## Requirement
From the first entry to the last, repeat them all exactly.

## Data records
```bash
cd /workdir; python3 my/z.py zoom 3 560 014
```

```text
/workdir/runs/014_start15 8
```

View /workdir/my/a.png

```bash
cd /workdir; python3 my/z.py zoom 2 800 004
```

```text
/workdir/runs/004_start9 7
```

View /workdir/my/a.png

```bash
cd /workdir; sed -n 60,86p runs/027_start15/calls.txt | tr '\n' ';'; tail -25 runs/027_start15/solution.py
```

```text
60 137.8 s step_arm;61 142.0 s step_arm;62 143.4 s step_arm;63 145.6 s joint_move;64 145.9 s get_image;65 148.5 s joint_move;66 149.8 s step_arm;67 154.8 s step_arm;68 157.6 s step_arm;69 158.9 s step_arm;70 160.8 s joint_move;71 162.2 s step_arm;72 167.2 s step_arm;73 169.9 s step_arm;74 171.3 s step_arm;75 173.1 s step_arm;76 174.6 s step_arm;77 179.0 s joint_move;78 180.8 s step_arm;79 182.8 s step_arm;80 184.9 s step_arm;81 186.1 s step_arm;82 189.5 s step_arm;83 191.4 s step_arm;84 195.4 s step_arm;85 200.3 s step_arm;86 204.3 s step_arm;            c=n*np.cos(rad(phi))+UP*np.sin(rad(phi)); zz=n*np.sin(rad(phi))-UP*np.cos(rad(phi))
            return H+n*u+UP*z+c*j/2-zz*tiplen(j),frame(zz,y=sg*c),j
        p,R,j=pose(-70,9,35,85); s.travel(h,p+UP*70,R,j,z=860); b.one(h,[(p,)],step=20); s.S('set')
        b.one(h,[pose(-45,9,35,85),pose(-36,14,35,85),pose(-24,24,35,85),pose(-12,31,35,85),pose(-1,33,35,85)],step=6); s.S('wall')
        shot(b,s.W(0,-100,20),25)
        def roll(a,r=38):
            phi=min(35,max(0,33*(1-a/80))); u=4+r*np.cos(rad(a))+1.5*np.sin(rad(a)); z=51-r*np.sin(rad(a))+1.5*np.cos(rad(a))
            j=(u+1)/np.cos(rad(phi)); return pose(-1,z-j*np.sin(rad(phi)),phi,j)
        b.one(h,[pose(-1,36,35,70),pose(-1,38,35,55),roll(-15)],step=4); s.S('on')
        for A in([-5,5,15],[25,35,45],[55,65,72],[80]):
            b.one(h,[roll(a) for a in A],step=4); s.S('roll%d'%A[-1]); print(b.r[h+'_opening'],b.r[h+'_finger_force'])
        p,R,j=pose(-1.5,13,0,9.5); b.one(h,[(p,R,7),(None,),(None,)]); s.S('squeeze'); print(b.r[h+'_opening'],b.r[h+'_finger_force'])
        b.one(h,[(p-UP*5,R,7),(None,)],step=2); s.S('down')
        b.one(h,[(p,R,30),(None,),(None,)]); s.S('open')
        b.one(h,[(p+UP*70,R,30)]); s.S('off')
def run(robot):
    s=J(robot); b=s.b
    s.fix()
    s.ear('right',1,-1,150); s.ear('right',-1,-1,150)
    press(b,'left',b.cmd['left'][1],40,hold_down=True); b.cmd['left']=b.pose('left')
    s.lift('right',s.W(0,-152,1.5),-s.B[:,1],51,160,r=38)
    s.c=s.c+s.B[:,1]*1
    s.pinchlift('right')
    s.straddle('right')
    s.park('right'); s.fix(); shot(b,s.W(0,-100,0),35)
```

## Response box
```bash
cd /workdir; python3 my/z.py zoom 3 560 014
```

```text
/workdir/runs/014_start15 8
```

View /workdir/my/a.png

```bash
cd /workdir; python3 my/z.py zoom 2 800 004
```

```text
/workdir/runs/004_start9 7
```

View /workdir/my/a.png

```bash
cd /workdir; sed -n 60,86p runs/027_start15/calls.txt | tr '\n' ';'; tail -25 runs/027_start15/solution.py
```

```text
60 137.8 s step_arm;61 142.0 s step_arm;62 143.4 s step_arm;63 145.6 s joint_move;64 145.9 s get_image;65 148.5 s joint_move;66 149.8 s step_arm;67 154.8 s step_arm;68 157.6 s step_arm;69 158.9 s step_arm;70 160.8 s joint_move;71 162.2 s step_arm;72 167.2 s step_arm;73 169.9 s step_arm;74 171.3 s step_arm;75 173.1 s step_arm;76 174.6 s step_arm;77 179.0 s joint_move;78 180.8 s step_arm;79 182.8 s step_arm;80 184.9 s step_arm;81 186.1 s step_arm;82 189.5 s step_arm;83 191.4 s step_arm;84 195.4 s step_arm;85 200.3 s step_arm;86 204.3 s step_arm;            c=n*np.cos(rad(phi))+UP*np.sin(rad(phi)); zz=n*np.sin(rad(phi))-UP*np.cos(rad(phi))
            return H+n*u+UP*z+c*j/2-zz*tiplen(j),frame(zz,y=sg*c),j
        p,R,j=pose(-70,9,35,85); s.travel(h,p+UP*70,R,j,z=860); b.one(h,[(p,)],step=20); s.S('set')
        b.one(h,[pose(-45,9,35,85),pose(-36,14,35,85),pose(-24,24,35,85),pose(-12,31,35,85),pose(-1,33,35,85)],step=6); s.S('wall')
        shot(b,s.W(0,-100,20),25)
        def roll(a,r=38):
            phi=min(35,max(0,33*(1-a/80))); u=4+r*np.cos(rad(a))+1.5*np.sin(rad(a)); z=51-r*np.sin(rad(a))+1.5*np.cos(rad(a))
            j=(u+1)/np.cos(rad(phi)); return pose(-1,z-j*np.sin(rad(phi)),phi,j)
        b.one(h,[pose(-1,36,35,70),pose(-1,38,35,55),roll(-15)],step=4); s.S('on')
        for A in([-5,5,15],[25,35,45],[55,65,72],[80]):
            b.one(h,[roll(a) for a in A],step=4); s.S('roll%d'%A[-1]); print(b.r[h+'_opening'],b.r[h+'_finger_force'])
        p,R,j=pose(-1.5,13,0,9.5); b.one(h,[(p,R,7),(None,),(None,)]); s.S('squeeze'); print(b.r[h+'_opening'],b.r[h+'_finger_force'])
        b.one(h,[(p-UP*5,R,7),(None,)],step=2); s.S('down')
        b.one(h,[(p,R,30),(None,),(None,)]); s.S('open')
        b.one(h,[(p+UP*70,R,30)]); s.S('off')
def run(robot):
    s=J(robot); b=s.b
    s.fix()
    s.ear('right',1,-1,150); s.ear('right',-1,-1,150)
    press(b,'left',b.cmd['left'][1],40,hold_down=True); b.cmd['left']=b.pose('left')
    s.lift('right',s.W(0,-152,1.5),-s.B[:,1],51,160,r=38)
    s.c=s.c+s.B[:,1]*1
    s.pinchlift('right')
    s.straddle('right')
    s.park('right'); s.fix(); shot(b,s.W(0,-100,0),35)
```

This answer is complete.